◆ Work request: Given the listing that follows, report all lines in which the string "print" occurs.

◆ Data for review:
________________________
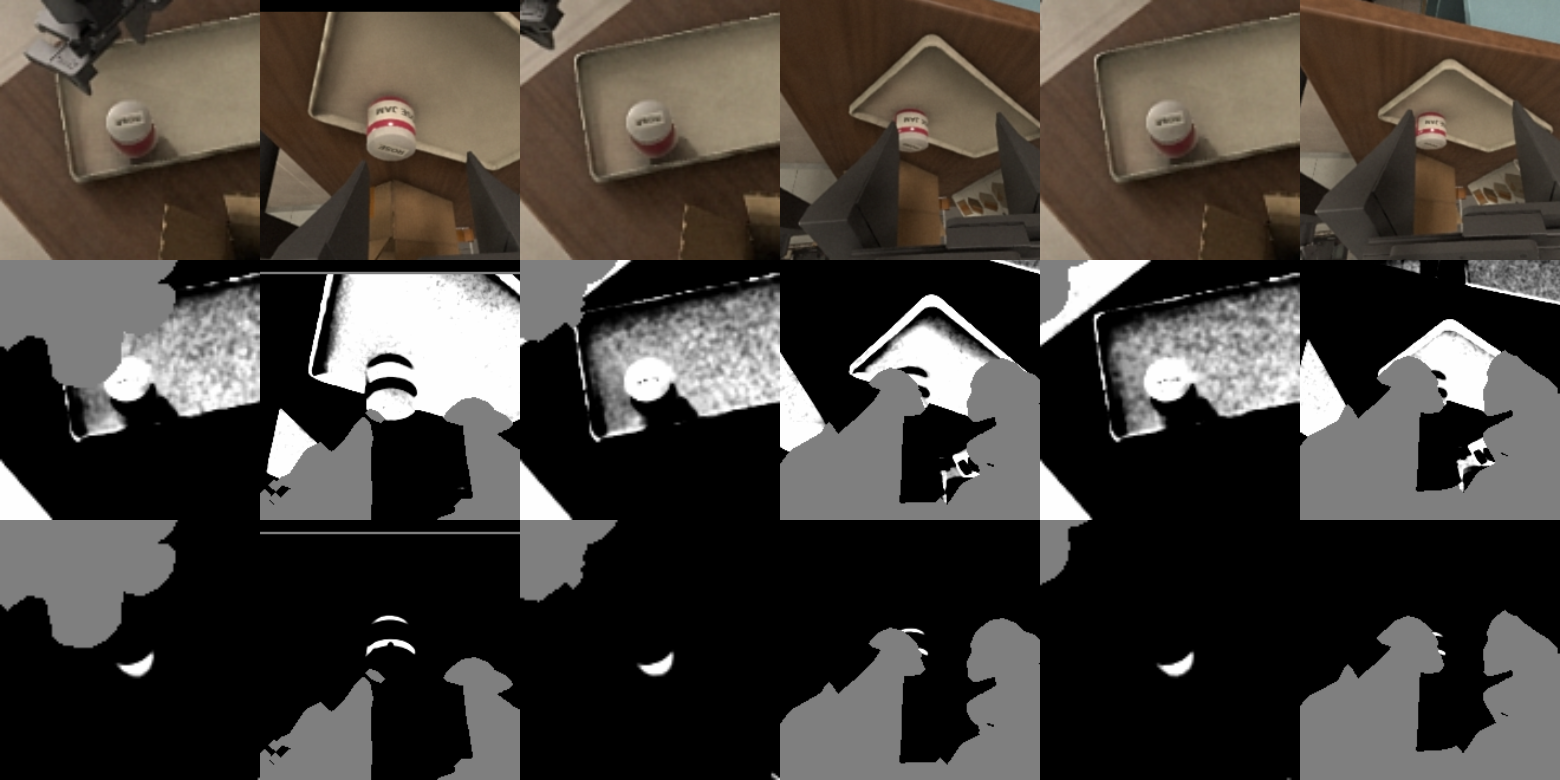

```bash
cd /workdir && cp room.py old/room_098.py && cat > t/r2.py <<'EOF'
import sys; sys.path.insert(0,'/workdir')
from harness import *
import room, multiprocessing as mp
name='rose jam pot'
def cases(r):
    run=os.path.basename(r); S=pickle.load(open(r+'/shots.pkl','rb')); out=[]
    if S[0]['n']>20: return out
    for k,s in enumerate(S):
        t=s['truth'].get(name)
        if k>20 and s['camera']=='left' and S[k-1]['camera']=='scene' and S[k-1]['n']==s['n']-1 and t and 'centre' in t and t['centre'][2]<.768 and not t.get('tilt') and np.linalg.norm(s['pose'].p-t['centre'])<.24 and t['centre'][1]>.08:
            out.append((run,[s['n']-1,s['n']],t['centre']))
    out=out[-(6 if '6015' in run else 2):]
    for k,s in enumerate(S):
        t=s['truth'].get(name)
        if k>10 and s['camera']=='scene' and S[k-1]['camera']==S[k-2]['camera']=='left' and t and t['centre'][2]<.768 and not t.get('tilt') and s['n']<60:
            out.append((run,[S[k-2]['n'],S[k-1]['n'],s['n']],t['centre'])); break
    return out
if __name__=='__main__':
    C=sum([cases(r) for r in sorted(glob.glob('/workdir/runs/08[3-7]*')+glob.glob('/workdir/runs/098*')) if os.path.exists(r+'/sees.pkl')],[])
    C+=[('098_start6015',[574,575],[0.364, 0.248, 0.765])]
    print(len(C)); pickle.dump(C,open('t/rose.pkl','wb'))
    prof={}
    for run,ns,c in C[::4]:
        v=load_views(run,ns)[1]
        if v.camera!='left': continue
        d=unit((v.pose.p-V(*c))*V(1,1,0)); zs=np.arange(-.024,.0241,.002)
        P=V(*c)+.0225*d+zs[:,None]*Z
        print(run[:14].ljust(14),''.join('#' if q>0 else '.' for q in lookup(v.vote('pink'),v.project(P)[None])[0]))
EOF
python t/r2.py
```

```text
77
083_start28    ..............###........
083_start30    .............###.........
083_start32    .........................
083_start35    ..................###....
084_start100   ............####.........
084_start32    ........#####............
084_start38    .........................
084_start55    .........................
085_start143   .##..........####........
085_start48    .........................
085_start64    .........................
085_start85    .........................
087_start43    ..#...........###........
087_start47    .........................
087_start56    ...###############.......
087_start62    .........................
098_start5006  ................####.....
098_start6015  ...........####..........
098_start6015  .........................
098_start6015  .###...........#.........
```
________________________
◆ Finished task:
    print(len(C)); pickle.dump(C,open('t/rose.pkl','wb'))
        print(run[:14].ljust(14),''.join('#' if q>0 else '.' for q in lookup(v.vote('pink'),v.project(P)[None])[0]))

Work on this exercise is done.